Чертог пустовал — слуги хоронились в дальних покоях, как обычно при их перебранке.
— Иди! Беги к своей оборванке!
— Замолчи! Сатилл скоро двадцать лет как Маурирта и принадлежит к знати!
— Ха-ха-ха! — Марния расхохоталась тоном демона, вылезшего из пасти. – Надеешься, что люди забудут, откуда ты ее взял? Любой, кто смотрит тебе в глаза, думает: «А это королевский брат, спутавшийся с потаскухой!» Так думают все — от Кайромона до уборщиков клоаки!
— Заткнись! — Лойон чуть не ударил жену, потом все-таки овладел собой, поднял стул и поставил его, надавливая на спинку так, будто пытался забить стул в пол.
— Беги к ней! Чем вы там занимаетесь по ночам в Обители разврата?
— Сатилл моя дочь, которую ты родить отказалась!
— Ты взрастил ее для себя с юных лет!
Ему очень захотелось рассказать жене правду, чтобы посмотреть на ее ошеломленное лицо.
— Как же язык поворачивается говорить такое!
— Я тебя не боюсь! Я — Гозои! Отец отказал югу в брачном союзе, а я сменила веру ради любви к тебе! Ты же задрал платье первой встречной шалаве!
Странное дело… Лойон совершенно не помнил, кто послужил причиной их давнишнего разлада. Тогда… Тридцать пять лет назад… Причем, он был уверен, что и сама Марния этого не помнит.
Он отошел от нее, закрыл на миг глаза, двумя руками пригладил волосы взад.
— Найди себе занятие! Висар скоро вернется. Я не хочу, чтобы он услышал все это.
— Пошел отсюда, — устало ответила Марния. — Убирайся!
Он молча повернулся, открыл бронзовые двери, вышел в прихожую комнату, где маялся бездельем Олт — серьезный мальчик лет тринадцати, дворянский сын и родственник Бока. Олт очень гордился пажеской службой — он тут же подал Лойону чистый балахон жнеца правосудия.
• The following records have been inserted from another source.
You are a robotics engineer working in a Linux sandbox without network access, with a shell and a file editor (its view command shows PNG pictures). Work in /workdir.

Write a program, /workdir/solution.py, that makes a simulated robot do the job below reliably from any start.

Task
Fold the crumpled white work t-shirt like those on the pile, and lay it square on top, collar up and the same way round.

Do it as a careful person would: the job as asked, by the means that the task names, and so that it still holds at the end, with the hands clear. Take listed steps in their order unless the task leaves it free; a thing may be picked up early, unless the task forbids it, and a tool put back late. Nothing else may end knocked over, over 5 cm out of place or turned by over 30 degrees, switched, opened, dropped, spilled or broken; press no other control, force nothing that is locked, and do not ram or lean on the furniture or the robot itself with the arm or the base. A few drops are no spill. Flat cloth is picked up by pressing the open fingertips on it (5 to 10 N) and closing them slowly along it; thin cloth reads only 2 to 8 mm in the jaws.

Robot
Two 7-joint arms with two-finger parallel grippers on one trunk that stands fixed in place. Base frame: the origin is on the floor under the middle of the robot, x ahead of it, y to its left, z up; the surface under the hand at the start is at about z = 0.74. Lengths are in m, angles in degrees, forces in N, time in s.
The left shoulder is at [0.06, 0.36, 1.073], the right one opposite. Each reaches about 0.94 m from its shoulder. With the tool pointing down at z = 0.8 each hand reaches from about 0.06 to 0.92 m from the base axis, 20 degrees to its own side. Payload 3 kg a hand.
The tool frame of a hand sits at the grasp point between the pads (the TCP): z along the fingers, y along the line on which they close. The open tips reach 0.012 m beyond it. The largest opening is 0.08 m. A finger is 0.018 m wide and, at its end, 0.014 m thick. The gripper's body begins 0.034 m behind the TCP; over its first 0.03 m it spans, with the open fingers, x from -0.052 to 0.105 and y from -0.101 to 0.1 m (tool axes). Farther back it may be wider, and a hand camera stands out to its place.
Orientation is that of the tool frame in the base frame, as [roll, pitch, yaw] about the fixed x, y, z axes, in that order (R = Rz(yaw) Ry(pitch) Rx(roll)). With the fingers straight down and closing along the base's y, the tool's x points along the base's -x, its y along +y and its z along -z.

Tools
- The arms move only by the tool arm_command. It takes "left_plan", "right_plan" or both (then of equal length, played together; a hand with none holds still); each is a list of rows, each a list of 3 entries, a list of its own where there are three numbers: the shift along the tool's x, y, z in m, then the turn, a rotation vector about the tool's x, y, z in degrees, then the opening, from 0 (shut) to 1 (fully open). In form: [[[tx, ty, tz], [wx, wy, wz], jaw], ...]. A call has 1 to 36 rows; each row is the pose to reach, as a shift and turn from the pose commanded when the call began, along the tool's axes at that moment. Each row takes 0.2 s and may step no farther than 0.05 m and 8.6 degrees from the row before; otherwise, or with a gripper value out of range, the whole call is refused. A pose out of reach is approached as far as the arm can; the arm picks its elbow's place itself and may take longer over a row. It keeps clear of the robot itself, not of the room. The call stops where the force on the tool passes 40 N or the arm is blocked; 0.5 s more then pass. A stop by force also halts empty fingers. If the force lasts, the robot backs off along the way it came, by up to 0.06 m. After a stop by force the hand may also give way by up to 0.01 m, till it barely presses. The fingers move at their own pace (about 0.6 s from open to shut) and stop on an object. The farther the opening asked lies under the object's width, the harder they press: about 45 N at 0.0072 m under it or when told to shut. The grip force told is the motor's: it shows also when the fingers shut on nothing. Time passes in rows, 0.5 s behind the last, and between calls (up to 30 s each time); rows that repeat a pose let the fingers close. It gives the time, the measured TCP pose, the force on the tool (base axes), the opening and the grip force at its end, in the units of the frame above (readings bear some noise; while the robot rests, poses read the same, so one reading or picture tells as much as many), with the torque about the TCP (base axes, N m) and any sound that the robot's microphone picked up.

Лойон снял верхний дуплет, натянул свой темный балахон с помощью мальчика, вновь прицепил кожаный пояс с кинжалом и письмом. Напоследок грозно цыкнул пажу: «Не вздумай слушать!» После чего вышел из покоев.
Он прошел направо, по коридору к лестнице, где находились двое Выживших на посту. Когда-то они несли стражу в прихожей комнате, но Лойону надоело вечное столпотворение в ней, и он переместил Выживших подальше. Они поприветствовали его и не осмелились предложить сопровождение: жнец давно отучил от этого дворцовую стражу.